Spirou est désormais humanisé, il a découvert ses propres sentiments, ses pulsions même. Ce qui n’était pas présent – du moins ouvertement – dans les albums précédents, à la dimension plus légère, restant dans le droit fil des aventures dessinées par Franquin.

Tome et Janry avaient été les plus respectueux de l’héritage du Maître. Ils s’en sont détachés de la manière la plus brutale qui soit : en rompant avec le traditionalisme scriptural – le dessinateur a délaissé les rondeurs joufflues et les nez proéminents pour se rapprocher de visages plus réalistes, moins cartoonesques, plus humains – en franchissant la ligne éditoriale, qui faisait son identité, c’est-à-dire en narrant les faits d’armes de protagonistes sans prénoms, uniquement nommés par leurs sobriquets réducteurs. La crise est donc là (question posée par Seccotine : « moi c’est Sophie, et toi ? »), Spirou est confronté à une crise identitaire.

Retour vers le futur

tBTgl2g6vj5Uwh50kcsVqN866oi4g7cQ-couv-1200En 2004, Morvan et Munuera prennent en main la destinée de Spirou. Un premier album situant l’action dans Paris sous Seine vient rompre la monotonie rurale dans laquelle pouvaient parfois évoluer ces aventures. Le second album (L’homme qui ne voulait pas mourir) le conduit aux portes de la réalité et accentue la transformation. Appelés pour moderniser la série, les jeunes auteurs français et espagnol ont osé aller au bout de leurs envies. Nous sommes au XXIème siècle, la mort n’est pas un tabou, et, pour la première fois, un personnage va mourir dans les pages de la série, après avoir vécu comme une malédiction son éternelle jeunesse (le personnage de Tanzafio avait découvert la fontaine de Jouvence). Le choc est grand. On est loin des aventures sans conséquences où les boy-scouts viennent à bout des gangsters sans dommages collatéraux sérieux. Après une échappée au Japon, où Spirou et Fantasio, aidés des robots ressemblant fortement à des transformers mus par magie, iront jusqu’à affronter des yakuzas en retrouvant au passage de vieilles connaissances issues des albums de Fournier… Avec Aux sources du Z enfin, Morvan et Munuera avaient clos un cycle au sous-texte un peu trouble, offrant un final en forme de malédiction.

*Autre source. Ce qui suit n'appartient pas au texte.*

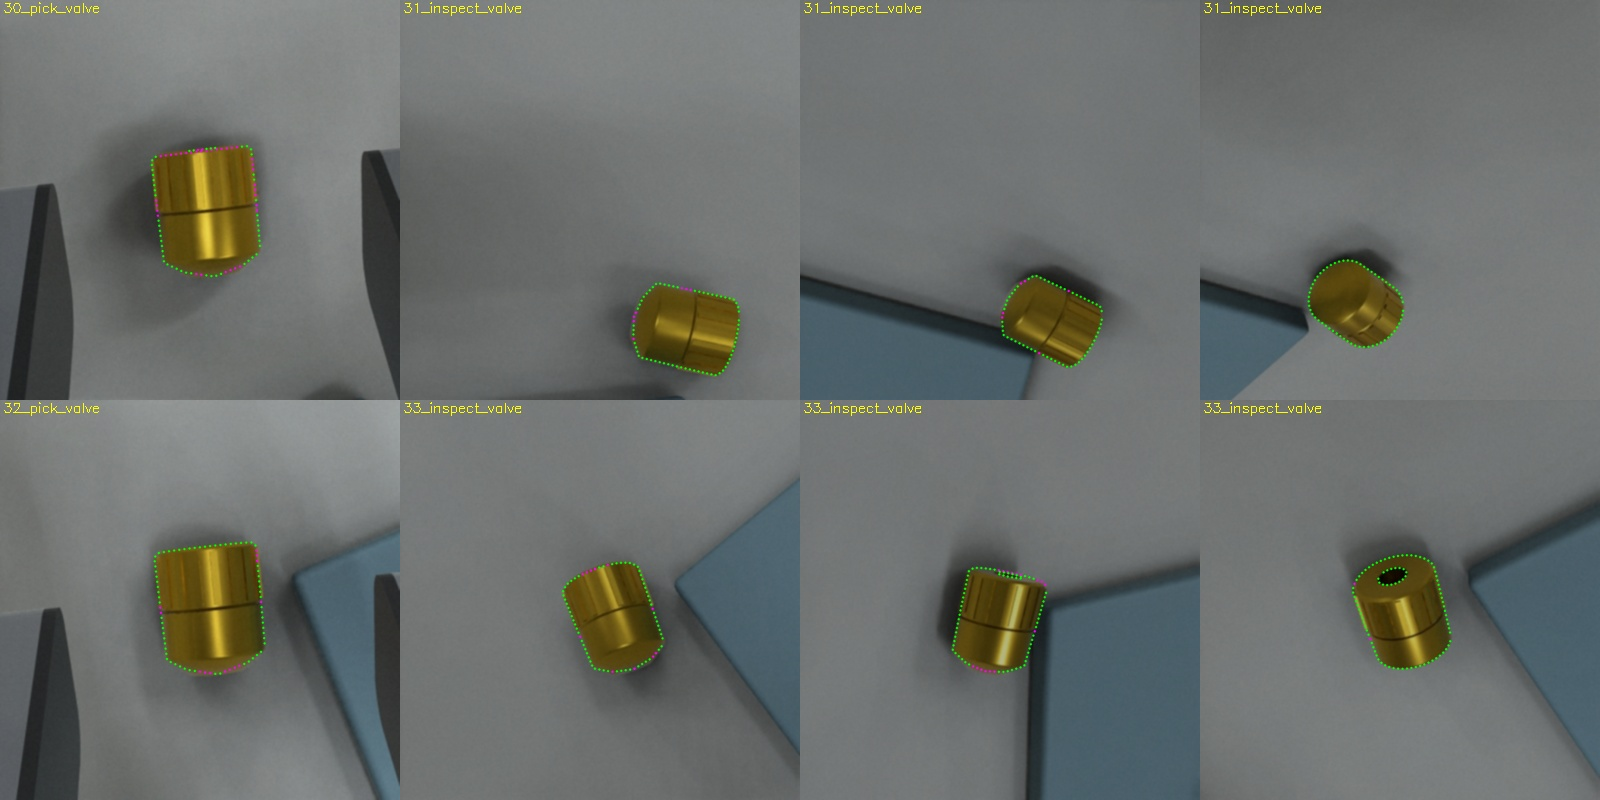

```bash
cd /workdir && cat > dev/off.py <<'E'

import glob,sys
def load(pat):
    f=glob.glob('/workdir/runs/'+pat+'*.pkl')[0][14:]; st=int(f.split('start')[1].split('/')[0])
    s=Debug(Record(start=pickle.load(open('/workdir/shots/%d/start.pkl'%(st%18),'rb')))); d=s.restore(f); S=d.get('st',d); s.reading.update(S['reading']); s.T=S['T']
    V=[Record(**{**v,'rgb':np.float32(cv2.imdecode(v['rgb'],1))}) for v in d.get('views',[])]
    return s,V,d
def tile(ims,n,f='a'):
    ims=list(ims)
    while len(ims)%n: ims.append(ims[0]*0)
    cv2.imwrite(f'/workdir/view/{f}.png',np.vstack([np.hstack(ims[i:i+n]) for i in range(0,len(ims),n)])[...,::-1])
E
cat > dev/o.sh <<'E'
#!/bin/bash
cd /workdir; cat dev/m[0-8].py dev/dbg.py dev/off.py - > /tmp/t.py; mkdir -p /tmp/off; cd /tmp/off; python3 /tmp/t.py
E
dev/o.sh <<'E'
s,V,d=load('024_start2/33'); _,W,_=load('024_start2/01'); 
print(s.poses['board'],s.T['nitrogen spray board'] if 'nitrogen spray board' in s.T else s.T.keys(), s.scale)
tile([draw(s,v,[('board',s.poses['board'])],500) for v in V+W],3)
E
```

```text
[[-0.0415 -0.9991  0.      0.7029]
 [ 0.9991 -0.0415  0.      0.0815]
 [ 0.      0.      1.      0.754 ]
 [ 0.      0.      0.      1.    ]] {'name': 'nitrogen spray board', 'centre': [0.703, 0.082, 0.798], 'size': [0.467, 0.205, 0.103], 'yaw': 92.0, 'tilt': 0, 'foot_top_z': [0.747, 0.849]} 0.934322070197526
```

Dès lors, sur cette pente glissante, Spirou allait-il être contraint de revivre encore et encore les mêmes aventures sans sourciller ? L’arrivée de Vehlmann et Yoann avait semble-t-il conjuré ce sort. Alerte aux Zorkons, La face cachée du Z, Dans les griffes de la vipère et Le groom de Sniper Alley ont été les albums du renouveau, le héros prenant assurément un coup de jeune en lorgnant vers la SF, en subissant les affres de la mondialisation, visitant des pays en guerre qui ressemblent davantage à des états moyen-orientaux (toutes proportions gardées) qu’à la Palombie franquinienne. Revenant aux fondamentaux, presque au classicisme qui a fait le succès de la série sans se départir d’un humour sophistiqué et très actuel, Fabien Vehlmann avait fait évoluer le personnage. Le retour du Marsupilami en revanche, fait étonnamment resurgir des interrogations, des préoccupations, qui questionnent de nouveau le mythe du groom éternel.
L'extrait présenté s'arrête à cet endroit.